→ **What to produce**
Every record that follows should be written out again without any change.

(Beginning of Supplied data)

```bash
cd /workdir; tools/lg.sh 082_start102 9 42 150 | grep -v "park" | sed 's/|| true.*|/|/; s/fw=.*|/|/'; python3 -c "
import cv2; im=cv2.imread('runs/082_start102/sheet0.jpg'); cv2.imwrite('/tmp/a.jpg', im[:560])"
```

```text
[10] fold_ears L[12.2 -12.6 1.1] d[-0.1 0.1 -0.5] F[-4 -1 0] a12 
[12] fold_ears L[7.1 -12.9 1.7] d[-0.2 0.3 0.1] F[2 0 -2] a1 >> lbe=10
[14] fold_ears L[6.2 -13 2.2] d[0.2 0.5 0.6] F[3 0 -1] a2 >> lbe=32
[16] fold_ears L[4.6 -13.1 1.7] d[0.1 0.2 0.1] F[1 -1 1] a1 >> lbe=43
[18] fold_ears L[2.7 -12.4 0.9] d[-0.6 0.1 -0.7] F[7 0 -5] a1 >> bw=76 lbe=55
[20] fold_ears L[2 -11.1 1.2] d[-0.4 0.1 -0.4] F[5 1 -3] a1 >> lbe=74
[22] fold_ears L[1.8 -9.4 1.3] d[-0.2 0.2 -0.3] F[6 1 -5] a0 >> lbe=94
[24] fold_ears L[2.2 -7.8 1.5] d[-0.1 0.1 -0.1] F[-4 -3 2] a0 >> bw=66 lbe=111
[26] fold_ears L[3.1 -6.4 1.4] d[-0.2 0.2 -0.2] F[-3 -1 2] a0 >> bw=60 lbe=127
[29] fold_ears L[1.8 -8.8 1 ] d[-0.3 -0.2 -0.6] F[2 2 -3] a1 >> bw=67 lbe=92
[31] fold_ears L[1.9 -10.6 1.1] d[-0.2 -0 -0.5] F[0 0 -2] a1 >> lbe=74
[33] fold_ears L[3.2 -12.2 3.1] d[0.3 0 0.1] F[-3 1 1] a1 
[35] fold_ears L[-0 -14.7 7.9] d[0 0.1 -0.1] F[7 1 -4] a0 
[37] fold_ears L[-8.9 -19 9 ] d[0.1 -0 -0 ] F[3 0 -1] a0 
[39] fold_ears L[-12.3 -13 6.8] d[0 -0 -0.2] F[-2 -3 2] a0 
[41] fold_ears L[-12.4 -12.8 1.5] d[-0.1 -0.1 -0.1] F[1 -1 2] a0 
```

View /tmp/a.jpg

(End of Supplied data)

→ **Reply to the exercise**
```bash
cd /workdir; tools/lg.sh 082_start102 9 42 150 | grep -v "park" | sed 's/|| true.*|/|/; s/fw=.*|/|/'; python3 -c "
import cv2; im=cv2.imread('runs/082_start102/sheet0.jpg'); cv2.imwrite('/tmp/a.jpg', im[:560])"
```

```text
[10] fold_ears L[12.2 -12.6 1.1] d[-0.1 0.1 -0.5] F[-4 -1 0] a12 
[12] fold_ears L[7.1 -12.9 1.7] d[-0.2 0.3 0.1] F[2 0 -2] a1 >> lbe=10
[14] fold_ears L[6.2 -13 2.2] d[0.2 0.5 0.6] F[3 0 -1] a2 >> lbe=32
[16] fold_ears L[4.6 -13.1 1.7] d[0.1 0.2 0.1] F[1 -1 1] a1 >> lbe=43
[18] fold_ears L[2.7 -12.4 0.9] d[-0.6 0.1 -0.7] F[7 0 -5] a1 >> bw=76 lbe=55
[20] fold_ears L[2 -11.1 1.2] d[-0.4 0.1 -0.4] F[5 1 -3] a1 >> lbe=74
[22] fold_ears L[1.8 -9.4 1.3] d[-0.2 0.2 -0.3] F[6 1 -5] a0 >> lbe=94
[24] fold_ears L[2.2 -7.8 1.5] d[-0.1 0.1 -0.1] F[-4 -3 2] a0 >> bw=66 lbe=111
[26] fold_ears L[3.1 -6.4 1.4] d[-0.2 0.2 -0.2] F[-3 -1 2] a0 >> bw=60 lbe=127
[29] fold_ears L[1.8 -8.8 1 ] d[-0.3 -0.2 -0.6] F[2 2 -3] a1 >> bw=67 lbe=92
[31] fold_ears L[1.9 -10.6 1.1] d[-0.2 -0 -0.5] F[0 0 -2] a1 >> lbe=74
[33] fold_ears L[3.2 -12.2 3.1] d[0.3 0 0.1] F[-3 1 1] a1 
[35] fold_ears L[-0 -14.7 7.9] d[0 0.1 -0.1] F[7 1 -4] a0 
[37] fold_ears L[-8.9 -19 9 ] d[0.1 -0 -0 ] F[3 0 -1] a0 
[39] fold_ears L[-12.3 -13 6.8] d[0 -0 -0.2] F[-2 -3 2] a0 
[41] fold_ears L[-12.4 -12.8 1.5] d[-0.1 -0.1 -0.1] F[1 -1 2] a0 
```

View /tmp/a.jpg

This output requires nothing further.